A;LDSKJ GOJO WOULD COMMIT TAX FRAUD. lmao salt is a lil mean!! sugar is more fitting <3 sugar is also used for more fun foods, and I feel like it matches him bc of his sweet tooth. but Nanami........ o lawd. definitely the whole spice rack yes. 100% agree. pls I would use him in everything. wait was that a weird thing to say?
ah I totally understand! well, u got this friend. the next time u go out for Mexican food, I’ll be there cheering for u in spirit!!
and yes.... ugh... I don’t think he’s particularly picky, he’ll try anything. he just doesn’t like foods that are excessive, if that makes sense? like what you were saying with the grease. I think he’s more the type to like subtle flavors. an obnoxious meat lover’s pizza from The Hut would be a no go, but he’s down for a, quote, Legit Pizza Place. the kind of Italian restaurant that’s authentic! but let’s admit it, by that point it wouldn’t even technically be “pizza.” authenticity comes with a price :’)
ty friend you’re far too kind 🥺 AND PLS YOU’RE MAKING ME BLUSH OVER MY LAPTOP HHHHHHH. I would love nothing more than to fill the Osamu-shaped hole in his heart once they both go into their separate careers. and god..... don’t encourage him. or me.
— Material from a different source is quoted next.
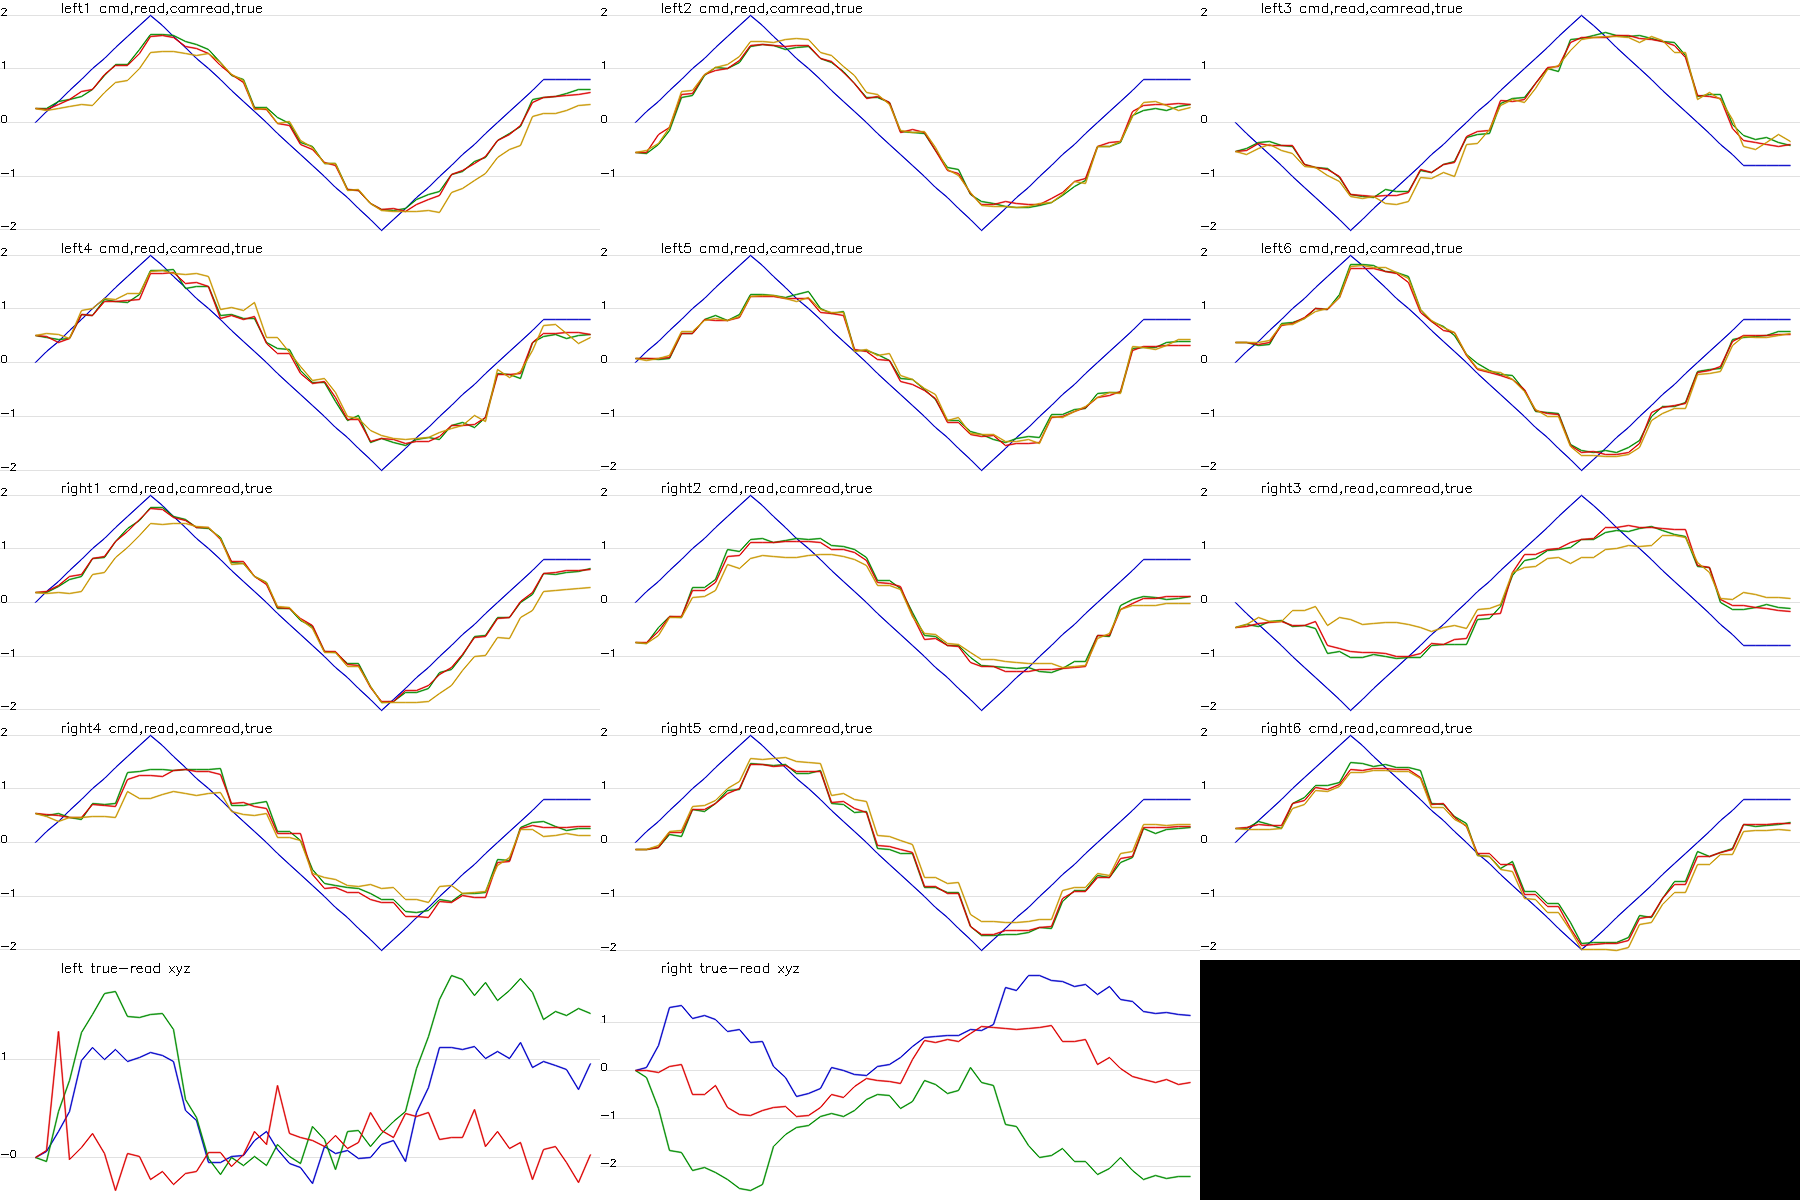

I would definitely make bets w him. and I would win. but thank you sweet anon, I would do my best to keep him from annoying the shit out of you!! it would be an honor to have you and Osamu comment on our tomfoolery. 👉👈
MY GOD I WAS ABOUT TO KEYBOARD MASH AGAIN. we’re definitely Todo and Yuji.... u like Nanami and so now I’m obligated to imagine a whole life we coulda had together in high school together. even tho I graduated five years ago. and I’m assuming you did some time ago too since you mentioned you’re old...... lordt. anyway! thank you for the congrats!! I would love to discuss more headcanons and such w you over Discord! dm me and I’ll add you so that we can sob over Nanami’s absence in the anime <33
nanamin date anon said: me, rewatching eps 9-13 on replay until the new episode comes out: hahaha i love all the jjk characters equally! nanamin and *looks at smudged writing on hand* the extras
lol i love them all rly, it’s just super refreshing to have an adult like nanami in a shounen
haha yeah, i’m definitely glad i’m not the oldest (bc that’s way too much responsibility for me, idk how they do it) so being player 2 as a younger sibling isn’t too bad, especially since it’s the story that i’m usually more interested in rather than the gameplay itself. i don’t have to worry about remembering which buttons to press in a fight when i can just watch the plot play out lol. (it’s definitely a good game, i just suck at the controls 😅 my brother let me play a bit and i couldn’t get the web swinging down i was struggling so bad aslfjjfsjak) what sort of games are you into? 👀
even if it’s boring to some ppl, watching is a good way to experience the game for yourself as well, esp if it’s a single player game! ofc i do tend to prefer multiplayer games, but it’s not too dissimilar to watching someone play a sport tbh. AND NO KENMA IM PRO-SIDEQUEST LIVE OUT YOUR COMPLETIONIST DREAMS. if we gotta fetch that dude a super rare item to unlock his backstory we MUST do it ok
YEAH! mikorin is also voiced by noya’s va! it’s honestly a shame gsnk didn’t get a second season, it’s so good 😔
me: lol does that mean kuroo’s your tomoda
kenma: ok this date is over
LMFAOOOOO not my fault the popular choices are the ones that get you the good end 😤 and it’s all good, i’m also guilty of replaying to see how the other choices impact the story haha. if there’s no save system tho, i’d make him switch out w me every time we replay bc i’d zone out at all the repeat stuff (bless games that have a skip option 🙏)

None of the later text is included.